Layaway (lay-by in Australia, New Zealand, and South Africa)[1] is a purchase agreement in which the seller reserves an item for a consumer until the consumer completes all the payments necessary to pay for that item, and only then hands over the item.
Rather than taking the item home and then repaying the debt on a regular schedule, as in most installment plans or hire purchases, the layaway customer does not receive the item until it is completely paid for. There is sometimes a fee associated, since the seller must "lay" the item "away" in storage until the payments are completed. Because there is little risk involved for the seller, layaway can be readily offered to those with bad credit. If the transaction is not completed, the item is returned to stock; the customer's money may be returned in whole, returned less a fee, or forfeited entirely.
The main advantage of layaway is that no interest is charged.

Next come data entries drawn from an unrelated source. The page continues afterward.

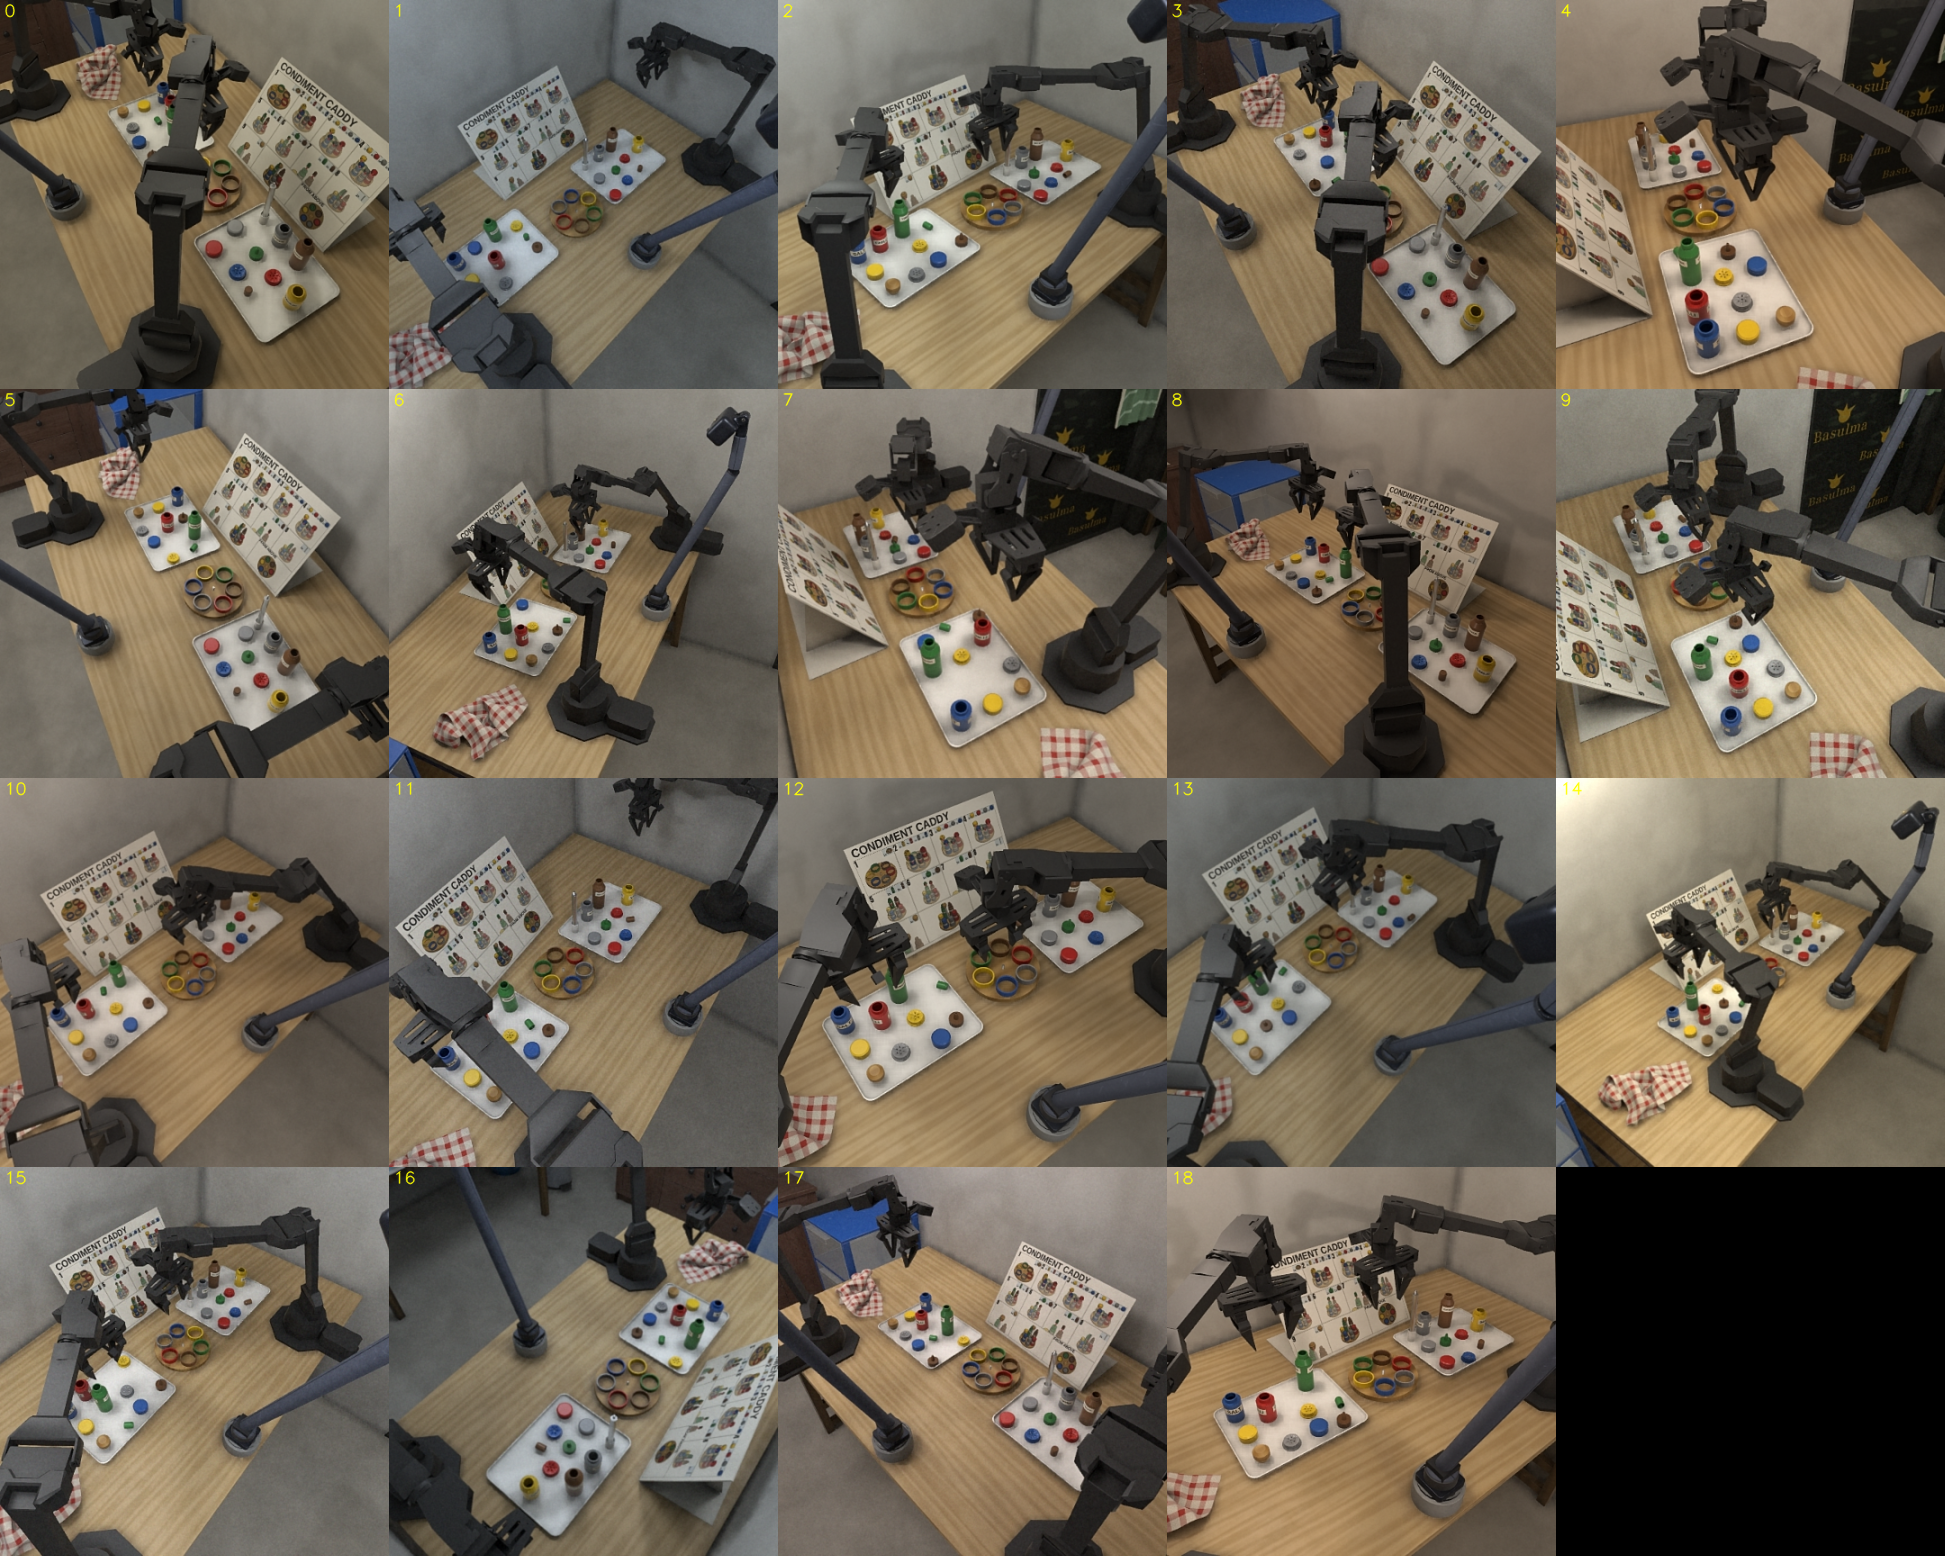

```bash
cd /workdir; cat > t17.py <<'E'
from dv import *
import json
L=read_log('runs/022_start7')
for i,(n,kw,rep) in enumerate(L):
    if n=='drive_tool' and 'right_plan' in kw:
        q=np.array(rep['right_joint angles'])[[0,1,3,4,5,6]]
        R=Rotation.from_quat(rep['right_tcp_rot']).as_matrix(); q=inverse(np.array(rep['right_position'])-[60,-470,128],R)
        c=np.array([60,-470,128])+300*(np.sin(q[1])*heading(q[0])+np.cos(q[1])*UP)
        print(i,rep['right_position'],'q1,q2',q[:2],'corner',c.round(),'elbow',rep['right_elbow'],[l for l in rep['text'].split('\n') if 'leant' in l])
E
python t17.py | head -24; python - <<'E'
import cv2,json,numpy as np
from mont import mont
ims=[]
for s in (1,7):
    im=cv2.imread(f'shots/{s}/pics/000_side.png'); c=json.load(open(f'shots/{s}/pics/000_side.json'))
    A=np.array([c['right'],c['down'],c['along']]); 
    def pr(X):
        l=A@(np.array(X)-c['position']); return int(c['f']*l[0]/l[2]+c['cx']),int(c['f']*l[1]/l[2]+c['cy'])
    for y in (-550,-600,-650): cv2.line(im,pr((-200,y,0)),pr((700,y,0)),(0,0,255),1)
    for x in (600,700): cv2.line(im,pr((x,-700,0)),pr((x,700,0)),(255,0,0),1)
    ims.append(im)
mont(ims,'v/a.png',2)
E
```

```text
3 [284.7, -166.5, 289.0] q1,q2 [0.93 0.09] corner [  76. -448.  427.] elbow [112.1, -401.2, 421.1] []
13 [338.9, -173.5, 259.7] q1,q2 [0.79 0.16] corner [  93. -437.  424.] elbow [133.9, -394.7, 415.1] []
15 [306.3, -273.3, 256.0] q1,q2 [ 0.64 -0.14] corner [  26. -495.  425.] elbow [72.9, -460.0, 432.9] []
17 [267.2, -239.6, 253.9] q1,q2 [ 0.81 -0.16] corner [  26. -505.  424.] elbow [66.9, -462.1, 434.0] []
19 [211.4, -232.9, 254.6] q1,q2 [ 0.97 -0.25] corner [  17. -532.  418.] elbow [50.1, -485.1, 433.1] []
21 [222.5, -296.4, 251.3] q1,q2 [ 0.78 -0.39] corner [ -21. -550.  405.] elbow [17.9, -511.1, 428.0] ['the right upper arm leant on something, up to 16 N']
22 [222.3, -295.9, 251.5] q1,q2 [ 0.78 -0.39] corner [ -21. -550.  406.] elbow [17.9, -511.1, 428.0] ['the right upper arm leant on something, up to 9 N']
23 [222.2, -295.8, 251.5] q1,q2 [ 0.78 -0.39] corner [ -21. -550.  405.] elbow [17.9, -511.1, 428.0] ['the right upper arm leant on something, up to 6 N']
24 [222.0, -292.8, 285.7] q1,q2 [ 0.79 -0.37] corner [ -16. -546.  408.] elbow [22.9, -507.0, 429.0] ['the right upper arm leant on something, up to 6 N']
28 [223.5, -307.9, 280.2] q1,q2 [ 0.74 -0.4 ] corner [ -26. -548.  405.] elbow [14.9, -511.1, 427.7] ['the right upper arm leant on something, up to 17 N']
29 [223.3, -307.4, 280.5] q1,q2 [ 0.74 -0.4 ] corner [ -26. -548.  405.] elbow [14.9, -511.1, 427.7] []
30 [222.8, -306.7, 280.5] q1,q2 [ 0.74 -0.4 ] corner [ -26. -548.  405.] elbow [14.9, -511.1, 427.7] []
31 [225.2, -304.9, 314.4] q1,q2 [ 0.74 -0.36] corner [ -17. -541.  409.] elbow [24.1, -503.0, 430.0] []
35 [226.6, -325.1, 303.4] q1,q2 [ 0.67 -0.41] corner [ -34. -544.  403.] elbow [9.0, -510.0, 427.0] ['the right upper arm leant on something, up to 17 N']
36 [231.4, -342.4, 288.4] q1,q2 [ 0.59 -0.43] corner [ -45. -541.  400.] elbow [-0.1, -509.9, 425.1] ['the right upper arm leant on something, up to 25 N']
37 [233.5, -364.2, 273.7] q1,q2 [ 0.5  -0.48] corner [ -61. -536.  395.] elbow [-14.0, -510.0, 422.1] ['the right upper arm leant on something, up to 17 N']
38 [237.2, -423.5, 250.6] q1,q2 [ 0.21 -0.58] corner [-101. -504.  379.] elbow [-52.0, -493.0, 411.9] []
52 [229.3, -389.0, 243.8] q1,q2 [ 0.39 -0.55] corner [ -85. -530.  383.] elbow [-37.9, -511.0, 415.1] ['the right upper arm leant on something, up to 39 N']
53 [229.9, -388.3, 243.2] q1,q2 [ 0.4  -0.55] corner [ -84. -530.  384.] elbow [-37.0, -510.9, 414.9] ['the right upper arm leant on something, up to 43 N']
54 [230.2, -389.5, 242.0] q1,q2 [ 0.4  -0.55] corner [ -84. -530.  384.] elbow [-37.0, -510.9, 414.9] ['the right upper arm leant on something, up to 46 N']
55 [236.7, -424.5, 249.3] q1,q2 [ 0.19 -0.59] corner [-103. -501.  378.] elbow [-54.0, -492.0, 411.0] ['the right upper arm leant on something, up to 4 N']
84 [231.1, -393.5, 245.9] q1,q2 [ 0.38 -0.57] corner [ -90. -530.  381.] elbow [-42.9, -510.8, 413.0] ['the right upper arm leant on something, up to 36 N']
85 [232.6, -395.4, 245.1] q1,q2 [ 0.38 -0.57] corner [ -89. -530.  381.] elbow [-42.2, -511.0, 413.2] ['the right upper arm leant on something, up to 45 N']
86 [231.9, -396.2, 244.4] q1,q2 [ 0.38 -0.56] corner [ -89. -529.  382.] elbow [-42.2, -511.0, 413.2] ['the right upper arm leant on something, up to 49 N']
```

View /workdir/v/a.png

However, the seller will be reinvesting the payments into ventures (usually the business itself) with an ROI at or above the risk-free rate, which is effectively interest forfeited to the seller. In addition, the price is fixed, availability is guaranteed by reserving the item in stock, and an item being purchased as a gift can be kept secret. Consumers may also gain a sense of living within their means.[2] However, consumers face potential financial loss in the case where a retailer declares bankruptcy prior to collecting the item.[3]
Layaway became common during the Great Depression of the 1930s. It was widely withdrawn during the 1980s,[4] as the ubiquity of credit cards decreased its utility. Wal-Mart announced in September 2006 that it would discontinue layaway service in all its stores, citing the decrease in demand and a rise in cost of implementation.[5] In September 2011, Wal-Mart resumed the service in the United States due to the new financial difficulties imposed by the economy and the increased constraints on consumer credit.[6] During the 2012 season, many retailers were heavily advertising their layaway service and offering it for free (or effectively free) if all conditions were met.[7] In contrast, Kmart has been providing layaway in the United States for over forty years,[8] and was at one time the only major national discount retailer offering the service.[9] Other large retailers offering layaway programs include Burlington Coat Factory, Marshalls, Sears, and T.J. Maxx. In Canada, it is available from many businesses including local bike shops, jewellers, and adventure holidays.[10]
Online layaway allows consumers to purchase items through scheduled deductions from a checking account.[11] [12] Online layaway simplifies layaway for both merchant and consumer by removing the costly, time-consuming storage and bookkeeping processes. Layaways remain at the distribution center during the layaway period instead of taking up valuable retail warehouse space.[13] Just as consumers used layaway payment plans to purchase products at brick and mortar stores in the past, they can also use layaway to pay for online products and services which serves as an alternative budgeting tool and a means to avoid debt and it can help consumers reserve a product that is hard to get or not always available due its high demand and popularity.[14] Products and services that have layaway offerings online vary from netbooks to home gyms and from concert tickets to layaway vacations.
Many stores offer layaway during the Christmas season, and it has been a tradition for some individuals to make holiday layaway donations, thus releasing the purchased items to the layaway participant.[15]
Guaranteed consumer funding is a type of credit similar to layaway, which allows consumers to purchase items on a payment plan regardless of their credit history.